Estes efeitos de auto-ironia tornam-se particularmente evidentes quando o poeta se afasta ainda mais de si mesmo e se observa na terceira pessoa, falando sobre "um tal Fernando Assis Pacheco" como se se tratasse de um duplo ou de uma personagem vagamente familiar: "Vivo com ele há anos suficientes / para poder dizer que o reconheceria / num dia de Novembro no meio da bruma / é como uma pessoa de família // [...] / não invento nada vi-o crescer comigo // chorava então desabaladamente / e eu com ele sentindo-nos perdidos / o cobertor puxado sobre a cabeça / seria trágico se não fosse ridículo // [...] / não lhe perguntem se foi feliz" (p.45).

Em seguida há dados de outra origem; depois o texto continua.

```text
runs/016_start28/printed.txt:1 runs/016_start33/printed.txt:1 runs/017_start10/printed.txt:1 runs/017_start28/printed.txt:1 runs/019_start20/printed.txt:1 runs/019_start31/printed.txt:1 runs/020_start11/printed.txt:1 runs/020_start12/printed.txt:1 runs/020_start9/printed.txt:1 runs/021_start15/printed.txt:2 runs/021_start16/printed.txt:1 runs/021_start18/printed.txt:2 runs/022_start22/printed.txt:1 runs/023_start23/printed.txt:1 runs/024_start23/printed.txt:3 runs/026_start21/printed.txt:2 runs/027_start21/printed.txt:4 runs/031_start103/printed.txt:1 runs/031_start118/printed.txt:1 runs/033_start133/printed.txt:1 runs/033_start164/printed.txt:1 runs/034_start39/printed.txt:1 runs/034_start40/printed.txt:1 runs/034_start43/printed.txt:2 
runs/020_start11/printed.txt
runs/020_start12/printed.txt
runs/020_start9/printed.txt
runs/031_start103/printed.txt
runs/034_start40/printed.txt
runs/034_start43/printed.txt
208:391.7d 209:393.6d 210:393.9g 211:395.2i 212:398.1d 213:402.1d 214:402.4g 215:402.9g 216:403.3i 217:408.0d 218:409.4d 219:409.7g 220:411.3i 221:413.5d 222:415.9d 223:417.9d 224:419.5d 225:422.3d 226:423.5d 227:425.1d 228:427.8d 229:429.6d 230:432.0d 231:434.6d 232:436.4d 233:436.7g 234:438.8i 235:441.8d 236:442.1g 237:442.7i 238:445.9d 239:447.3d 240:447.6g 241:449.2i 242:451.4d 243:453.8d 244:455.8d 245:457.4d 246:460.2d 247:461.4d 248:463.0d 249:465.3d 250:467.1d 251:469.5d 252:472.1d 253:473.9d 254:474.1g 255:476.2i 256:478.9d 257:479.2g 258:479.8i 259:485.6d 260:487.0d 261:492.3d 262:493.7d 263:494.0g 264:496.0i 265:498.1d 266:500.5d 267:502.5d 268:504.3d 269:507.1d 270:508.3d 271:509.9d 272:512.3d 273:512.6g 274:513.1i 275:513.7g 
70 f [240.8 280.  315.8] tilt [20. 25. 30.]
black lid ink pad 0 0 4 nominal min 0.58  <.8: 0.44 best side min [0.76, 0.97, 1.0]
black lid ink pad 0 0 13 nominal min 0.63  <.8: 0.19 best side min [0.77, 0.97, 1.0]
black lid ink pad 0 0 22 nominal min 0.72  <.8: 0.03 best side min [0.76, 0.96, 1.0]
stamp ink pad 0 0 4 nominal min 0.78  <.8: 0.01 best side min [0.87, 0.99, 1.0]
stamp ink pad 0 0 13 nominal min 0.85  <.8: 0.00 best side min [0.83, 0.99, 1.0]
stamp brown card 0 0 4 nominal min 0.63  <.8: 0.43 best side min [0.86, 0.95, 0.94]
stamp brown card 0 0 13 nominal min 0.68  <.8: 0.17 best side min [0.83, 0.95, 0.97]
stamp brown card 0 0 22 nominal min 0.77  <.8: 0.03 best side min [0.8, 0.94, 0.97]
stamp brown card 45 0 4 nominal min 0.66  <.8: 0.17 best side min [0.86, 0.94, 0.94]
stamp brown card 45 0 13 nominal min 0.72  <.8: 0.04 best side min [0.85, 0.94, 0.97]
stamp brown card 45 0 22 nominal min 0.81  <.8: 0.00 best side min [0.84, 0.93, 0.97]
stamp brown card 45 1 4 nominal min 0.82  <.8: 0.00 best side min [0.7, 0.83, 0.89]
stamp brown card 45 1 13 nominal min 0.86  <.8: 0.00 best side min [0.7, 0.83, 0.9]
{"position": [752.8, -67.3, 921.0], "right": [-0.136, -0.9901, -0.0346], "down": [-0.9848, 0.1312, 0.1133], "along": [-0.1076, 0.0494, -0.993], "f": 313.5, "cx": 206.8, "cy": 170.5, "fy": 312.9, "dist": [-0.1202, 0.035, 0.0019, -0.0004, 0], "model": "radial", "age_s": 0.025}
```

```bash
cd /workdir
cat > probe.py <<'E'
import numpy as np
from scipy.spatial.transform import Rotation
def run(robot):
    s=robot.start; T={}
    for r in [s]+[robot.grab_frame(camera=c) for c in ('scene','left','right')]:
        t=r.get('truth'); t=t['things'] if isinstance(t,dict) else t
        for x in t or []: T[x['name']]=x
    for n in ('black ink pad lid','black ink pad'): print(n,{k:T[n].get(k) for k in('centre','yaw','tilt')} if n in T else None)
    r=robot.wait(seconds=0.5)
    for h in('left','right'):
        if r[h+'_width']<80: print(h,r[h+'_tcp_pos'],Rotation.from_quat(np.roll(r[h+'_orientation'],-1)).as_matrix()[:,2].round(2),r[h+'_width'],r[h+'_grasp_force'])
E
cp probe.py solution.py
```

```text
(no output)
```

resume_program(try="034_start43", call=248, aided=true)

O amargo pedido deste último verso denota já uma inflexão de perspectiva, no sentido de um balanço existencial de tons elegíacos, recuperando um pouco de tudo o que foi importante numa vida humana, na vida desse "tal Fernando Assis Pacheco". É graças a esse movimento de regresso que vemos desfilar os pais, as filhas, a família ou os amigos - por vezes explicitamente nomeados -, compondo um mosaico de imagens e episódios de um passado acontecido algures entre Coimbra e Lisboa, entre a Galiza e a ria de Aveiro: um passado legível como memória já longínqua ("ao tempo que isto foi", p.41), mas apto a iluminar o presente com a sua luz talvez um pouco baça. A esse respeito, chamo a atenção para uma belíssima "Elegia" dedicada aos desaparecidos tempos de Coimbra: "com 40 mil habitantes no melhor dos casos / a cidade tinha um ar modesto e a puxar para o triste / sempre os mesmos cães magros sempre a mesma gente lenta / o mesmo nevoeiro subindo em espiral do rio // nesse tempo ainda os meus pais eram da família / que depois perdi em anos consecutivos / e eu julgava-os imortais como deuses de luz clara / brilhando à mesa sobre a grande toalha de linho // nem tão-pouco pretendo aborrecer agora os meus filhos / com histórias dessa que enterrada está Coimbra / nós vamos no oco da onda ébrios de sal mordente / o que vem dar à praia é espuma fria e olvido" (p.24).

Para lá deste lirismo nostálgico, aliás já cultivado em muita da anterior obra de Assis Pacheco, o que se torna novo nesta fase - sobretudo agora, com os poemas reunidos num livro - consiste numa penetrante e obsessiva presença da morte, embora uma morte cujo peso trágico acabe por surgir quase sempre subvertido por uma retórica deceptiva e por um fino sentido de humor. Mas com humor ou sem ele, a morte existe e infiltra-se nesta poesia, que mostra conhecê-la ou antecipá-la, declinando-a quer como futura ausência do sujeito - veja-se o poema em que faz o inventário da sua herança (pp. 27 / 28) -, quer através dos seus sinais concretos e terrivelmente sensíveis ao nível do corpo, no momento em que uma ou mais doenças ameaçam e avançam sobre alguém numa cama de hospital, "entre os frascos do soro" (p.51) e a solidão última de um homem que, tal como Ruy Belo, sabia estar a despedir-se da terra da alegria:

"Triste de mim mais triste que a tristeza / triste como a mão que segura o copo / como a luz do farol esgaçando a névoa / triste como o cão manco / deixado na serra pelos caçadores // [...] // a tarde triste os anos tristes / a grande costura da tristeza / do esterno ao baixo ventre // triste e já sem nenhum reparo / a fazer à metafísica / senão que é um défice / porventura / do córtex cerebral" (pp. 21 / 22).